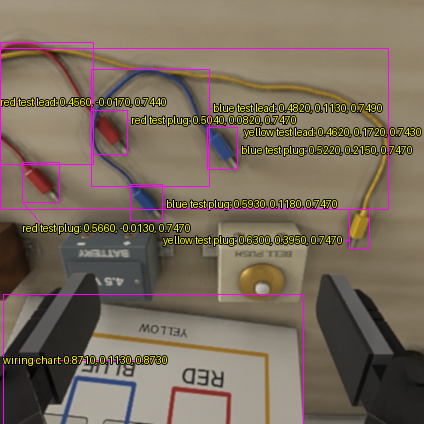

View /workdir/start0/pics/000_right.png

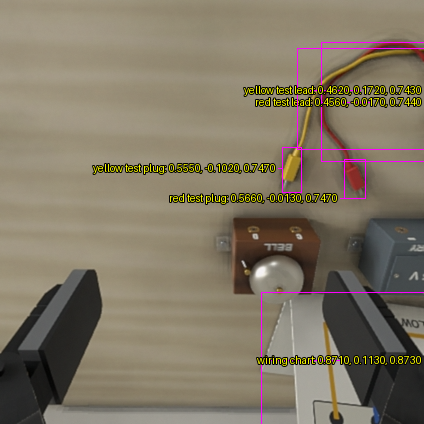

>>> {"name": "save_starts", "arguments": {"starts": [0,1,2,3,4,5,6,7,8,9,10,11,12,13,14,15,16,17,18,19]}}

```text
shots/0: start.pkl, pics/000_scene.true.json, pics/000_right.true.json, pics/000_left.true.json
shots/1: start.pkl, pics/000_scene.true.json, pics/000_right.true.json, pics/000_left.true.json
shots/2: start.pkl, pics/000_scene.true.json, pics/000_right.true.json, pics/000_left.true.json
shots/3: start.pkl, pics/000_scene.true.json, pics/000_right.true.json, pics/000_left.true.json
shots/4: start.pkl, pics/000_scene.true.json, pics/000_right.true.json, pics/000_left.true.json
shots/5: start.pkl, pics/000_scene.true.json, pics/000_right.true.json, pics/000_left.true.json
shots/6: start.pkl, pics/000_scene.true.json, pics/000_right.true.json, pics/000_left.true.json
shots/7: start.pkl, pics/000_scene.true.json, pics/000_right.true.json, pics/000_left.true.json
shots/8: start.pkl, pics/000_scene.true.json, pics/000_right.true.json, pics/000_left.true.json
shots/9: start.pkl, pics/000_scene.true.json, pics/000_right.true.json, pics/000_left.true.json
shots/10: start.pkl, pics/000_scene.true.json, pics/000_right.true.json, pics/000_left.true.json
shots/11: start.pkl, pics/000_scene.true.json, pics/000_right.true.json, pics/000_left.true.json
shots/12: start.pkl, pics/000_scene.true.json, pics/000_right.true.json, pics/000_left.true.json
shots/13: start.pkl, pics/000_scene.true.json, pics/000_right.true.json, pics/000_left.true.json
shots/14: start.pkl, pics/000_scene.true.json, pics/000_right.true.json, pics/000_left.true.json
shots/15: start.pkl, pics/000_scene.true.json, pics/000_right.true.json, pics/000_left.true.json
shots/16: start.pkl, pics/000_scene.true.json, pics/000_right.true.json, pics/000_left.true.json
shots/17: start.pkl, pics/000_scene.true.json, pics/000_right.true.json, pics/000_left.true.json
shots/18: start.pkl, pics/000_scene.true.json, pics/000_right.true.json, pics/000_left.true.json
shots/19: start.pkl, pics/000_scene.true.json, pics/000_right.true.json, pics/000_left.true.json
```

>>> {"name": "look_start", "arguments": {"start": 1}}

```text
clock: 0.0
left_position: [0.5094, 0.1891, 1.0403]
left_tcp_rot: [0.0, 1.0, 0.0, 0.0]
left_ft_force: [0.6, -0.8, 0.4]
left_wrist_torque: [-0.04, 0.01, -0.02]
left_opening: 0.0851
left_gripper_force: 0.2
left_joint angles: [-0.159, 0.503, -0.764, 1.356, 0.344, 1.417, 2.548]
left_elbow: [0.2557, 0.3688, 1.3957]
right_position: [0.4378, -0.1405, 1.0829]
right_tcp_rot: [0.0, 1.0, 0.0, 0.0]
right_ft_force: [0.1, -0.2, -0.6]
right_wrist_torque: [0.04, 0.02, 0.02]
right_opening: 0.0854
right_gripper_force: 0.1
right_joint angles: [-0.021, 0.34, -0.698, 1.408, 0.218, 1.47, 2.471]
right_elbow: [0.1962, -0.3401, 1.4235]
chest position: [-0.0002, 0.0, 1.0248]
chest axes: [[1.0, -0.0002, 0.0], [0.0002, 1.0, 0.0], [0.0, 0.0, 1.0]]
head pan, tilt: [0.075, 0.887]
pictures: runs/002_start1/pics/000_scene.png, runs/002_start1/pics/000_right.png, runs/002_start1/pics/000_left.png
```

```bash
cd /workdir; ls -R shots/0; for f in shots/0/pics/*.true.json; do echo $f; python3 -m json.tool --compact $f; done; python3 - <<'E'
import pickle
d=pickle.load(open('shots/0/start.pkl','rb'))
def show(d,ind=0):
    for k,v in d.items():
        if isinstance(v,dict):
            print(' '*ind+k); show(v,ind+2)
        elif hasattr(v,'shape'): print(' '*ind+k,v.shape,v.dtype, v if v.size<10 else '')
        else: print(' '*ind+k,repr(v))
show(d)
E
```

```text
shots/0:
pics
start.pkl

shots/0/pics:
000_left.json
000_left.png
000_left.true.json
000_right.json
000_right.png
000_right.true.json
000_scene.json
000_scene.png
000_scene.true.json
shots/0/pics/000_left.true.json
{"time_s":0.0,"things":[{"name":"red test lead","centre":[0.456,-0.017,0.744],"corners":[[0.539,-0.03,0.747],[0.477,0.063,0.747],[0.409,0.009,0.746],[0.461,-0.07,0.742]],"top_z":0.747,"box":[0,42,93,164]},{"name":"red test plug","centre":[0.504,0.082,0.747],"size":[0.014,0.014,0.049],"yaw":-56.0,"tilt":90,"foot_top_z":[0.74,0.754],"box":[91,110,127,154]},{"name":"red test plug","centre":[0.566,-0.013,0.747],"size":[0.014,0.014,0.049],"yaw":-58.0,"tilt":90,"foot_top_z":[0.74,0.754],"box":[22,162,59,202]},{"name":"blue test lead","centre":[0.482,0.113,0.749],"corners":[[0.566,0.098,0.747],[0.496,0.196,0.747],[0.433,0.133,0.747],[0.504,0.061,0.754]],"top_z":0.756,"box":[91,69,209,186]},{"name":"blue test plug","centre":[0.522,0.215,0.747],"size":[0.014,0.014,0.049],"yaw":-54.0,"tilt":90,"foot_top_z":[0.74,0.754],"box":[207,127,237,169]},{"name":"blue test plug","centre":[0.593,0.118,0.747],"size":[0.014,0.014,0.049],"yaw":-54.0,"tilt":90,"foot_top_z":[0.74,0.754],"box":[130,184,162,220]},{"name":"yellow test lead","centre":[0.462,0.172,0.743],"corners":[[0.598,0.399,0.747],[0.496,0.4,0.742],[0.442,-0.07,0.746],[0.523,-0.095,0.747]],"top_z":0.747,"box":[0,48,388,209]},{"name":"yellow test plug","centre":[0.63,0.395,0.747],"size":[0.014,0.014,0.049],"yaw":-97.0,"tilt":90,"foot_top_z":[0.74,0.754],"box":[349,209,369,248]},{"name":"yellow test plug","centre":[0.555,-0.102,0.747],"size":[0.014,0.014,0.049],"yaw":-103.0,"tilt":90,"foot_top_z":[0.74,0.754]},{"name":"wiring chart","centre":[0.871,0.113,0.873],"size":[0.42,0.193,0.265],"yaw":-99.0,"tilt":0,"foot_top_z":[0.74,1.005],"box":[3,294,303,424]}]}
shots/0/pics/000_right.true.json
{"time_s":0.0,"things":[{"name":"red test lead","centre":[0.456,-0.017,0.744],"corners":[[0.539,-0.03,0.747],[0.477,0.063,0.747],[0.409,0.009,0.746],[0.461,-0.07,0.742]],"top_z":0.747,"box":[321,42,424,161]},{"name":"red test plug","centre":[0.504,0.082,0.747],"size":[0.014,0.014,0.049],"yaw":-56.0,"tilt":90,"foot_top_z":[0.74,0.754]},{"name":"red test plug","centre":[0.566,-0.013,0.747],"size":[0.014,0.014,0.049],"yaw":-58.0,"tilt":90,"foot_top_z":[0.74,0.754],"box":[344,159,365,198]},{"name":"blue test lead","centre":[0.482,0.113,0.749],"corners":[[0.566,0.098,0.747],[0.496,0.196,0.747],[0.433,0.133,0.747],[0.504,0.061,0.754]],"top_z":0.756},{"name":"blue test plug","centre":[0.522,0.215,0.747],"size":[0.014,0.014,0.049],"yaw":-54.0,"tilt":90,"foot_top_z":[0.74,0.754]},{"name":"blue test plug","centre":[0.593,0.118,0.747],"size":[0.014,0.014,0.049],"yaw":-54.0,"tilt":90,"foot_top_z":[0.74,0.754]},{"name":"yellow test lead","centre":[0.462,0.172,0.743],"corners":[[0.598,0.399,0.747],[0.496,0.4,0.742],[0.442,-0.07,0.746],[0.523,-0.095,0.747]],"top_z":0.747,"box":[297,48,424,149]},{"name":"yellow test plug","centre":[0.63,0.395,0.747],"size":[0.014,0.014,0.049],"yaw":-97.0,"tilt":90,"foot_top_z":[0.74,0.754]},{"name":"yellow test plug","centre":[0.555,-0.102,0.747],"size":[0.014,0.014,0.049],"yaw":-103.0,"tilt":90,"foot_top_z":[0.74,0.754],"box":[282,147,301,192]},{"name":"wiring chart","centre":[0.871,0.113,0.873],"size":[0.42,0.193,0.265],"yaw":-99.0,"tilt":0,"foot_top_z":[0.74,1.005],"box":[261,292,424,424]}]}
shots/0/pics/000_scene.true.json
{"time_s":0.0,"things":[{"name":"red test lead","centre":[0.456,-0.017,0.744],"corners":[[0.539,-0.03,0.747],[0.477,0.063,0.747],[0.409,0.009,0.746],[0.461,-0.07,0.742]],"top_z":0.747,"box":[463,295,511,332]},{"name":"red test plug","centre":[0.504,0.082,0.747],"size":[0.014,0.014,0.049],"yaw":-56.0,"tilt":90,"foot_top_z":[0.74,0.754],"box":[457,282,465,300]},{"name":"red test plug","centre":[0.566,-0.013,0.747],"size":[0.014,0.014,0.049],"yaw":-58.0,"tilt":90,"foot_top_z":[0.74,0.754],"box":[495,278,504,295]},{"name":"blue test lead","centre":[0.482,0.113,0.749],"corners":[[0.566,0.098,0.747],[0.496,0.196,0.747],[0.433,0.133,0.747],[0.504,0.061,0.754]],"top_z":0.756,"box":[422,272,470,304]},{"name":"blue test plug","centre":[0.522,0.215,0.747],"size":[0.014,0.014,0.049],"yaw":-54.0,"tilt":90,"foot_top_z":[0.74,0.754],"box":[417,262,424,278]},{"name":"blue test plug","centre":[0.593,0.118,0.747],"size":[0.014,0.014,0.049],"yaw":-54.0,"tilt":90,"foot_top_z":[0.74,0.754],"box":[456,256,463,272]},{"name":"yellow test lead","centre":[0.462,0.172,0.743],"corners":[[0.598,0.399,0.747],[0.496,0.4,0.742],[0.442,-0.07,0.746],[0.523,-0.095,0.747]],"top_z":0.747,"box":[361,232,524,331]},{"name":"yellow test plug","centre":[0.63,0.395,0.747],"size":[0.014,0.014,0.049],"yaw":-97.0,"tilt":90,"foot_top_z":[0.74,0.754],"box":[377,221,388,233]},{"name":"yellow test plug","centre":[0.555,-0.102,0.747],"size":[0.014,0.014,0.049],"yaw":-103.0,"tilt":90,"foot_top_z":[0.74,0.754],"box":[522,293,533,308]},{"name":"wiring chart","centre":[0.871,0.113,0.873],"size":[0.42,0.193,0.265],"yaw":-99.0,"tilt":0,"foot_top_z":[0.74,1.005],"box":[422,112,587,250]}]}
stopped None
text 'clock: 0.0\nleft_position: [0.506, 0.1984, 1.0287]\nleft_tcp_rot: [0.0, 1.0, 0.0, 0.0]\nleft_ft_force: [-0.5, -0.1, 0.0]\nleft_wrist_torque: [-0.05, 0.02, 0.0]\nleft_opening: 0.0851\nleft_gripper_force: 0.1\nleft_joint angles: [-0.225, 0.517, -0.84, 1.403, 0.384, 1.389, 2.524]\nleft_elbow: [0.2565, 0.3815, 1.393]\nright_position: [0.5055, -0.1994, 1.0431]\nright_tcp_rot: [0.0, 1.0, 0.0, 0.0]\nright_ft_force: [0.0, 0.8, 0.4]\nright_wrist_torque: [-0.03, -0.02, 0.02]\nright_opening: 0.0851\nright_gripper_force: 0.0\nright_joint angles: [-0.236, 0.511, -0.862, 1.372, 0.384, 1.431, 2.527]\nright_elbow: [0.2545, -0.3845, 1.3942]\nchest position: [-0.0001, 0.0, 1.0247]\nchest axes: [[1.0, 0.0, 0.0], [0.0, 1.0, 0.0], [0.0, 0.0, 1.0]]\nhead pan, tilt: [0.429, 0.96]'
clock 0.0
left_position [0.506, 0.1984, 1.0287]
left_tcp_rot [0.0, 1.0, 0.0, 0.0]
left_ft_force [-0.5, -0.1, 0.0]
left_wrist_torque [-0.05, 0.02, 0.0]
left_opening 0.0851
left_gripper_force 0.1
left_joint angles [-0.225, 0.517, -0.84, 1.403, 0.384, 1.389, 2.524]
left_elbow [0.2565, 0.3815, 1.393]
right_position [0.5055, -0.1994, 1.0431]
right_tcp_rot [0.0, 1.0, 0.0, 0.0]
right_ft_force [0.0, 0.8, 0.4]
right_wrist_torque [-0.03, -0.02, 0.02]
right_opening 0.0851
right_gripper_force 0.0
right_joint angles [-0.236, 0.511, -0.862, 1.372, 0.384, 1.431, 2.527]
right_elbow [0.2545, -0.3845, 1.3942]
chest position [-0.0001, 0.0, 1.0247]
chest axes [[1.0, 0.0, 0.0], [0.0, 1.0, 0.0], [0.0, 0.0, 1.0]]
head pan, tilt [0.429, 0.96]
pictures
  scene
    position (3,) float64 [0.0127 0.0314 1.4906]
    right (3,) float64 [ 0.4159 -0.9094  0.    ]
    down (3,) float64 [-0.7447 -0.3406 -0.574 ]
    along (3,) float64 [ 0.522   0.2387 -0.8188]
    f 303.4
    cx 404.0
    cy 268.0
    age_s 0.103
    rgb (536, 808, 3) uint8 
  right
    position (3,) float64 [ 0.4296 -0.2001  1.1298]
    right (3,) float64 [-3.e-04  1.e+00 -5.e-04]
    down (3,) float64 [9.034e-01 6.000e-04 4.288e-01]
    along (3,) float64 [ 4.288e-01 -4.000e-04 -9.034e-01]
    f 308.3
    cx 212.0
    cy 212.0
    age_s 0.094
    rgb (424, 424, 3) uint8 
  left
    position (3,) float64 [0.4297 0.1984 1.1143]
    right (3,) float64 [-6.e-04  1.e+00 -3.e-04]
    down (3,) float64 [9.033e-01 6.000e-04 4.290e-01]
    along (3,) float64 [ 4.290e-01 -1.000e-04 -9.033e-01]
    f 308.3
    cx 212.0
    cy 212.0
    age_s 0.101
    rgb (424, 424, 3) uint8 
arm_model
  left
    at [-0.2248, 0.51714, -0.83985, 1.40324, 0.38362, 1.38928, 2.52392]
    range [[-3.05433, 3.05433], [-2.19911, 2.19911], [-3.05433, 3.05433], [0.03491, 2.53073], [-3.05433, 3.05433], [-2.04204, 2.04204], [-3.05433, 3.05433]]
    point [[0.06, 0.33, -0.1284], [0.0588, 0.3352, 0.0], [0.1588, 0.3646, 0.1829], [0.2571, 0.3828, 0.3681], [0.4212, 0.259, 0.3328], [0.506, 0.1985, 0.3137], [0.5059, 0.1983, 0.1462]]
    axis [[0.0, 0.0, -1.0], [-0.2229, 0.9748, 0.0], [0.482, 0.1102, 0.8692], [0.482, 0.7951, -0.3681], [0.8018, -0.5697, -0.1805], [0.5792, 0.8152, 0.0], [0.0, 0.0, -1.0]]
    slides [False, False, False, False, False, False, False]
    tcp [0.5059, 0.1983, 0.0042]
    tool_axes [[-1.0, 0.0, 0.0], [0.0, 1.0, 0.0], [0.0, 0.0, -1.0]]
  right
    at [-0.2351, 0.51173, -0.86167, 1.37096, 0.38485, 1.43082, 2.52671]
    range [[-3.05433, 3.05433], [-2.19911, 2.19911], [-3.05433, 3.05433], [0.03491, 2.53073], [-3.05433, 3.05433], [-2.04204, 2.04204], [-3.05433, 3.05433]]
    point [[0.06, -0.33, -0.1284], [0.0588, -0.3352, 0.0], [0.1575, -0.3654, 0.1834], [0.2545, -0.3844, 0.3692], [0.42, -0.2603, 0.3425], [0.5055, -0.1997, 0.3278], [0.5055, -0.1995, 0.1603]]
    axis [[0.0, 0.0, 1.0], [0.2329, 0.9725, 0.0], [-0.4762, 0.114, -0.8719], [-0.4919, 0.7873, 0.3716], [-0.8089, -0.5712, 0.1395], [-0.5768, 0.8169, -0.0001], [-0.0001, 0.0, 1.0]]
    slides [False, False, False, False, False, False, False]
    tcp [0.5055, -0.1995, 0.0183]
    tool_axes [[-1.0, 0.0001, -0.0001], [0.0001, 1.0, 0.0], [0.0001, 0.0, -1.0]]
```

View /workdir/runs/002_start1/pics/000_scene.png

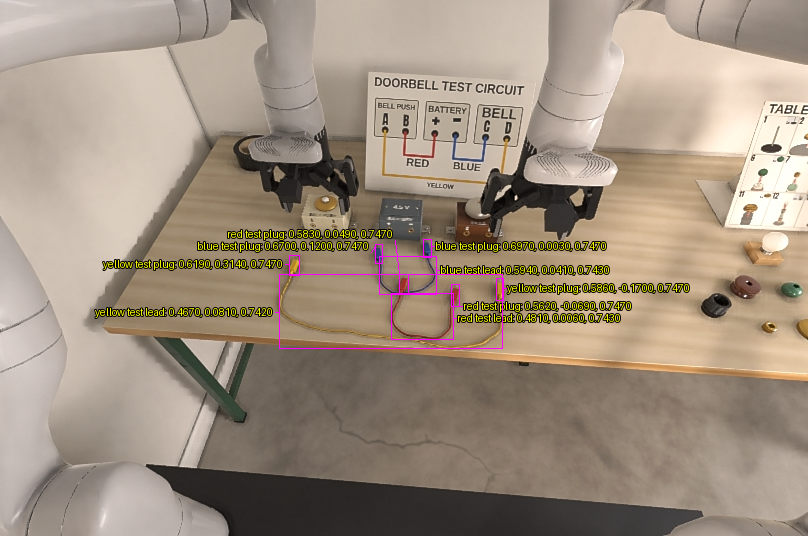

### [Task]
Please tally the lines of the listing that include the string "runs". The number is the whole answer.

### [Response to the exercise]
2